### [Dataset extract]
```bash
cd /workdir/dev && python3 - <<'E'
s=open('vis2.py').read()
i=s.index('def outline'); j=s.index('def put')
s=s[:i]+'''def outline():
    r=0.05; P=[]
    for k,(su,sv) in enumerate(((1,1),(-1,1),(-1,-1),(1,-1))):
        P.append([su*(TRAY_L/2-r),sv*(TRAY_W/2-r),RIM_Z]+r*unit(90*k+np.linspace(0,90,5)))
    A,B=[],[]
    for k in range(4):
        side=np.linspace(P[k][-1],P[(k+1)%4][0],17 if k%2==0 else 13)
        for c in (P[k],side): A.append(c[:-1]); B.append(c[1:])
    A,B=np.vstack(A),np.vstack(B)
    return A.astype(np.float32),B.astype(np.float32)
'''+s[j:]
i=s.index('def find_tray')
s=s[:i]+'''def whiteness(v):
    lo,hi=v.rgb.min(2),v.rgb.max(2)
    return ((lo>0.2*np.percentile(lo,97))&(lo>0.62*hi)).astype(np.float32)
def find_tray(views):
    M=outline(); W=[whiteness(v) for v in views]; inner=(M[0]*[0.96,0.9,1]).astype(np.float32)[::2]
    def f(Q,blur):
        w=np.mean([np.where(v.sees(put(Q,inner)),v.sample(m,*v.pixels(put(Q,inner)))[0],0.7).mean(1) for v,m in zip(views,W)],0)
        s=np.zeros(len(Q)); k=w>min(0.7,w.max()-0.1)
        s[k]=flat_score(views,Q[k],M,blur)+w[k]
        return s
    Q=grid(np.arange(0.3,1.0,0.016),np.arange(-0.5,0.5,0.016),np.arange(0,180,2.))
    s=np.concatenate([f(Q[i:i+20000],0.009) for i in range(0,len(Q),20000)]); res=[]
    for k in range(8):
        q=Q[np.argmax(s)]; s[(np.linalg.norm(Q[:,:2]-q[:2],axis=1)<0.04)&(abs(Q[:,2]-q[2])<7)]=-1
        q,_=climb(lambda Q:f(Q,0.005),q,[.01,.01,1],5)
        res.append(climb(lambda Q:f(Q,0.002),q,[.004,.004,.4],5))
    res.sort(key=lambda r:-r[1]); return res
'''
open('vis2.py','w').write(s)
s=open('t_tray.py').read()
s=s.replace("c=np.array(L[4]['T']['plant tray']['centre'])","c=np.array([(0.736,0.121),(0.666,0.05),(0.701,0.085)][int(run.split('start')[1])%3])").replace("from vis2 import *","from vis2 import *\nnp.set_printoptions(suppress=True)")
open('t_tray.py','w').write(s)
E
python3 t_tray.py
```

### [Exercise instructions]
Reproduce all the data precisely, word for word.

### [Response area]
```bash
cd /workdir/dev && python3 - <<'E'
s=open('vis2.py').read()
i=s.index('def outline'); j=s.index('def put')
s=s[:i]+'''def outline():
    r=0.05; P=[]
    for k,(su,sv) in enumerate(((1,1),(-1,1),(-1,-1),(1,-1))):
        P.append([su*(TRAY_L/2-r),sv*(TRAY_W/2-r),RIM_Z]+r*unit(90*k+np.linspace(0,90,5)))
    A,B=[],[]
    for k in range(4):
        side=np.linspace(P[k][-1],P[(k+1)%4][0],17 if k%2==0 else 13)
        for c in (P[k],side): A.append(c[:-1]); B.append(c[1:])
    A,B=np.vstack(A),np.vstack(B)
    return A.astype(np.float32),B.astype(np.float32)
'''+s[j:]
i=s.index('def find_tray')
s=s[:i]+'''def whiteness(v):
    lo,hi=v.rgb.min(2),v.rgb.max(2)
    return ((lo>0.2*np.percentile(lo,97))&(lo>0.62*hi)).astype(np.float32)
def find_tray(views):
    M=outline(); W=[whiteness(v) for v in views]; inner=(M[0]*[0.96,0.9,1]).astype(np.float32)[::2]
    def f(Q,blur):
        w=np.mean([np.where(v.sees(put(Q,inner)),v.sample(m,*v.pixels(put(Q,inner)))[0],0.7).mean(1) for v,m in zip(views,W)],0)
        s=np.zeros(len(Q)); k=w>min(0.7,w.max()-0.1)
        s[k]=flat_score(views,Q[k],M,blur)+w[k]
        return s
    Q=grid(np.arange(0.3,1.0,0.016),np.arange(-0.5,0.5,0.016),np.arange(0,180,2.))
    s=np.concatenate([f(Q[i:i+20000],0.009) for i in range(0,len(Q),20000)]); res=[]
    for k in range(8):
        q=Q[np.argmax(s)]; s[(np.linalg.norm(Q[:,:2]-q[:2],axis=1)<0.04)&(abs(Q[:,2]-q[2])<7)]=-1
        q,_=climb(lambda Q:f(Q,0.005),q,[.01,.01,1],5)
        res.append(climb(lambda Q:f(Q,0.002),q,[.004,.004,.4],5))
    res.sort(key=lambda r:-r[1]); return res
'''
open('vis2.py','w').write(s)
s=open('t_tray.py').read()
s=s.replace("c=np.array(L[4]['T']['plant tray']['centre'])","c=np.array([(0.736,0.121),(0.666,0.05),(0.701,0.085)][int(run.split('start')[1])%3])").replace("from vis2 import *","from vis2 import *\nnp.set_printoptions(suppress=True)")
open('t_tray.py','w').write(s)
E
python3 t_tray.py
```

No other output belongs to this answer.